Sanford Schwartz
Reading ["The Eye of Conscience: Photographers and Social Change" by Milton Meltzer and Bernard Cole] is a little like those times in school when you went in for a session with the guidance counselor: the man meant well, but the points he made, even about important things, were so predictable, and the terms he used were so solemn, and he repeated himself so much, that you were never sure, by the end, whether you were more bored or more annoyed with him. Like the guidance counselor's, the language in "The Eye of Conscience" isn't the kind that's geared for having fresh perceptions, or even for presenting old perceptions in a lively way. It's a shame everything is so smothered, because the book presents good subjects for its audience: how photography helps affect social change, or mirrors social problems, and how the camera, when used daily and continually, is an instrument that tells us about our instincts and feelings.
The main focus in the book is on 10 photographers and their involvement with social problems…. The main trouble with the biographies is that the authors don't relate the individual photographer's character and motives to his pictures; the pictures just dangle alongside, like evidence. Social commitment is hammered in as the only thing to keep in mind. That commitment is important but, taken by itself, it's not why some people make memorable photographs….

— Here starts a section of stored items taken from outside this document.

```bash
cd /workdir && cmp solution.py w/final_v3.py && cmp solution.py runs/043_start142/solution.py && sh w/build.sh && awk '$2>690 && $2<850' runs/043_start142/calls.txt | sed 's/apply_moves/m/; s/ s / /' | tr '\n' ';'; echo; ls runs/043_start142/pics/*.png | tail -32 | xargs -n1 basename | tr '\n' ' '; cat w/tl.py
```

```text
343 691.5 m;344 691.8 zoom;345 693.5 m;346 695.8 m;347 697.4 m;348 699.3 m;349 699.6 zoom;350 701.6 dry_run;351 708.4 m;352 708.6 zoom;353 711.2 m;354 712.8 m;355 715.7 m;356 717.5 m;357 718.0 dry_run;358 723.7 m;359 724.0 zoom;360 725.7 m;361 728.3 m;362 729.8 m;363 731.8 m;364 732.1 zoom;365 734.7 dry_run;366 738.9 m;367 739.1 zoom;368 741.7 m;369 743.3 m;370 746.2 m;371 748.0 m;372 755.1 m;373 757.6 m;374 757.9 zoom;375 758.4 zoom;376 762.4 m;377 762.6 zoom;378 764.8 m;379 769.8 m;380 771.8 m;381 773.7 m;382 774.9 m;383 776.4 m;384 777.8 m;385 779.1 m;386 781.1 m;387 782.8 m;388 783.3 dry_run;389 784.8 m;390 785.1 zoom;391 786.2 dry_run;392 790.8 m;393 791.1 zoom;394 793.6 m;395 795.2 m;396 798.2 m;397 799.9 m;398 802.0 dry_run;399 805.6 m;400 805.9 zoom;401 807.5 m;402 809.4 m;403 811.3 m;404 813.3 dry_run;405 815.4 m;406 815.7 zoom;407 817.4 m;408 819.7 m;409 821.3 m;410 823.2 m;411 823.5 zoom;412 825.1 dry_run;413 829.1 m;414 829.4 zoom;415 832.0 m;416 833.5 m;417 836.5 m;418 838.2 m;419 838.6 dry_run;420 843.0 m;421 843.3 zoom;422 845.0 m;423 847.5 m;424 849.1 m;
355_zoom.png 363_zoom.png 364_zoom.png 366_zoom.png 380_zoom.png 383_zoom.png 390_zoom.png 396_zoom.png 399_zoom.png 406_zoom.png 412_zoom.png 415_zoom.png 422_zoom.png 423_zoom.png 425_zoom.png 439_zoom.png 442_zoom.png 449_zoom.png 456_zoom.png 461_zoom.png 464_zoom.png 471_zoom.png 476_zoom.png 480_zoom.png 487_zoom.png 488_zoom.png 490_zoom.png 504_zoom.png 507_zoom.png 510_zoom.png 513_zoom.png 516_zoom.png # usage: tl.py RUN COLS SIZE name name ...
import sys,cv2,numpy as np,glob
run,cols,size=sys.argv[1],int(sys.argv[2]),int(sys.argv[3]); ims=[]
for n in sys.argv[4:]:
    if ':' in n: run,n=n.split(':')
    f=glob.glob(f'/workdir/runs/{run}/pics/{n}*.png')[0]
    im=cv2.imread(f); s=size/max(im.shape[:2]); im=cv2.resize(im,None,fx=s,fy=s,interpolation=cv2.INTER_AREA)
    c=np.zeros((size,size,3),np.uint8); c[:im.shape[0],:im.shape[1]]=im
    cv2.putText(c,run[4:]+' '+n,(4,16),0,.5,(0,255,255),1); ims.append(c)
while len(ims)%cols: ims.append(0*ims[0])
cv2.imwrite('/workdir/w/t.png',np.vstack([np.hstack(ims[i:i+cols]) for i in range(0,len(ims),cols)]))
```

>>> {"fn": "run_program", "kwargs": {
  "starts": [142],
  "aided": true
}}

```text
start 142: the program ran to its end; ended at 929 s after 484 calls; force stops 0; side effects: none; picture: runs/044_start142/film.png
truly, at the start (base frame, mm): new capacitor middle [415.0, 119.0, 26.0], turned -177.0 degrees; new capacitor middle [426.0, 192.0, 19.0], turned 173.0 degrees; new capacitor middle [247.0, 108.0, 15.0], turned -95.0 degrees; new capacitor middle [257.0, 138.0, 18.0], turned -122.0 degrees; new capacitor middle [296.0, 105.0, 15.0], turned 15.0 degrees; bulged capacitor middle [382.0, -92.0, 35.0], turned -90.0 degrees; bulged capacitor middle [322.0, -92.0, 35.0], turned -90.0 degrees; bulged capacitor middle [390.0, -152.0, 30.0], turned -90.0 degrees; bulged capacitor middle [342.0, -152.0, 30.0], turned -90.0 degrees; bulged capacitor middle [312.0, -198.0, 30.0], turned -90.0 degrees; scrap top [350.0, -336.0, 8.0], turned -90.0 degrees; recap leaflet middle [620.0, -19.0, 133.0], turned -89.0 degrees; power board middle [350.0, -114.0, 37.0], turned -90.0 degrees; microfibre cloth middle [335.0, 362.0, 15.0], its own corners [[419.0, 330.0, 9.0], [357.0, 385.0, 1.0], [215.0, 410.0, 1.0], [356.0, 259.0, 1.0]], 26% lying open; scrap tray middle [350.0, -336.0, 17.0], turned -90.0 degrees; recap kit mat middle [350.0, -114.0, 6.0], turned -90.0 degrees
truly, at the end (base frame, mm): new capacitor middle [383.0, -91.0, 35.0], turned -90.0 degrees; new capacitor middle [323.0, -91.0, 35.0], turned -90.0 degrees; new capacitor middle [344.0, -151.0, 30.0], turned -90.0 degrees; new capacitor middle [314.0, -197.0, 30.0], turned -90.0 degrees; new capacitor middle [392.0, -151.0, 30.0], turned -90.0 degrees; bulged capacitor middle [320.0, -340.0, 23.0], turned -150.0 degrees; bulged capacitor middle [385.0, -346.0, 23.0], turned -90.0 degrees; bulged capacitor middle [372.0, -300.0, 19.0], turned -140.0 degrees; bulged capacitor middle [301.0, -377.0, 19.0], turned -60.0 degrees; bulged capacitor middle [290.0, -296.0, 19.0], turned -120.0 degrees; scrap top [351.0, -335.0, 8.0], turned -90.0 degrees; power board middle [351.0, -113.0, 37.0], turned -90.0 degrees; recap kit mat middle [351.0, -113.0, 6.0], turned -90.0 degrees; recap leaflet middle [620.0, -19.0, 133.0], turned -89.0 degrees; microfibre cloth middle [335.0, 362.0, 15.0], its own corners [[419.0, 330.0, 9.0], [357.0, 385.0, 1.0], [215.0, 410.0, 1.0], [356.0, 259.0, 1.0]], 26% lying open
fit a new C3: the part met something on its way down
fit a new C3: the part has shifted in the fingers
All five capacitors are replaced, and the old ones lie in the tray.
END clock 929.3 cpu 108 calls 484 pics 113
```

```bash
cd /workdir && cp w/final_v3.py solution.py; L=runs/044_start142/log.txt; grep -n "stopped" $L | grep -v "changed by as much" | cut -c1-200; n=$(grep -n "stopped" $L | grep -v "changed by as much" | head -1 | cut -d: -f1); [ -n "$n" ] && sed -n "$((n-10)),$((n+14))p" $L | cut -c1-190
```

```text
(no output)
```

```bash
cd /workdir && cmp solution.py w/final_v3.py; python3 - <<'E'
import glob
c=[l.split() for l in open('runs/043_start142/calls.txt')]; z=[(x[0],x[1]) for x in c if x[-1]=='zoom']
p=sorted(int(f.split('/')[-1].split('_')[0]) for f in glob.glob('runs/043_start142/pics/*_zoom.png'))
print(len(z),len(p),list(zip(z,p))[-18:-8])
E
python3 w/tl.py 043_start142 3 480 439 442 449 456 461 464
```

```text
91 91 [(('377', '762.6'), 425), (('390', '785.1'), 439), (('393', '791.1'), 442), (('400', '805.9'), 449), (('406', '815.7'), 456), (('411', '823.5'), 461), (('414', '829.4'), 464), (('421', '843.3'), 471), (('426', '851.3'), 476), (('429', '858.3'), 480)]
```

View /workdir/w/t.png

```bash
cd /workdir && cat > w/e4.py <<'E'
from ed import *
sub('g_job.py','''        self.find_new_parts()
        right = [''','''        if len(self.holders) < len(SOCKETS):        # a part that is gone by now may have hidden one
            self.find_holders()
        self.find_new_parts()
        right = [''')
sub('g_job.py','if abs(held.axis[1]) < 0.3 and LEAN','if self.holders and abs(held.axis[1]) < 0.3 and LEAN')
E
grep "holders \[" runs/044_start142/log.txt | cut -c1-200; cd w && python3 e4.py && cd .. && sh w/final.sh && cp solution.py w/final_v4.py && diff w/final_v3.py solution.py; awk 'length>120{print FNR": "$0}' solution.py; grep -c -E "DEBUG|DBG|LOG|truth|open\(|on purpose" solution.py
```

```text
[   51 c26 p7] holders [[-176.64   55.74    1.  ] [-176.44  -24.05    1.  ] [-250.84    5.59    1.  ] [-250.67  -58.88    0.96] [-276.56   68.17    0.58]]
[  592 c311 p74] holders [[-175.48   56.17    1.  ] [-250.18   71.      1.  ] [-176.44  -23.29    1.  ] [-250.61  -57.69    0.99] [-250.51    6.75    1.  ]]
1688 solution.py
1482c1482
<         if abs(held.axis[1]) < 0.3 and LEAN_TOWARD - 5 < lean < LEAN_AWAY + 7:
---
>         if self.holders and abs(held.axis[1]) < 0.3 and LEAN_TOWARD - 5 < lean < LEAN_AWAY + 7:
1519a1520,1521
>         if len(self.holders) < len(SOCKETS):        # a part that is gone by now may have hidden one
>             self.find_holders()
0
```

[Meltzer] and Cole's assumption is that, if a career is noble and committed, the photographs automatically will be moving and important. They should have proved this—which isn't always the case here….
[The] book's implied meaning, that socially oriented photography is the kind that will most stimulate the young, is also questionable. Distinctive social photography takes more than sympathy…. Anyway, the best art made by children, whether in photography or painting, rarely shows sympathetic awareness of people and their problems; children's art is private, it's derived more from spontaneous, instinctive reactions, usually to family and friends, and it's often close to fantasy. Meltzer and Cole, because they never clearly differentiate their Social Photography theme from their Be-a-Photographer theme, and because of the way they describe their subjects' lives, make it seem as if they want art to be the product of altruism. That's wishful thinking.
Sanford Schwartz, in his review of "The Eye of Conscience," in The New York Times Book Review (© 1974 by The New York Times Company; reprinted by permission). August 25, 1974, p. 8.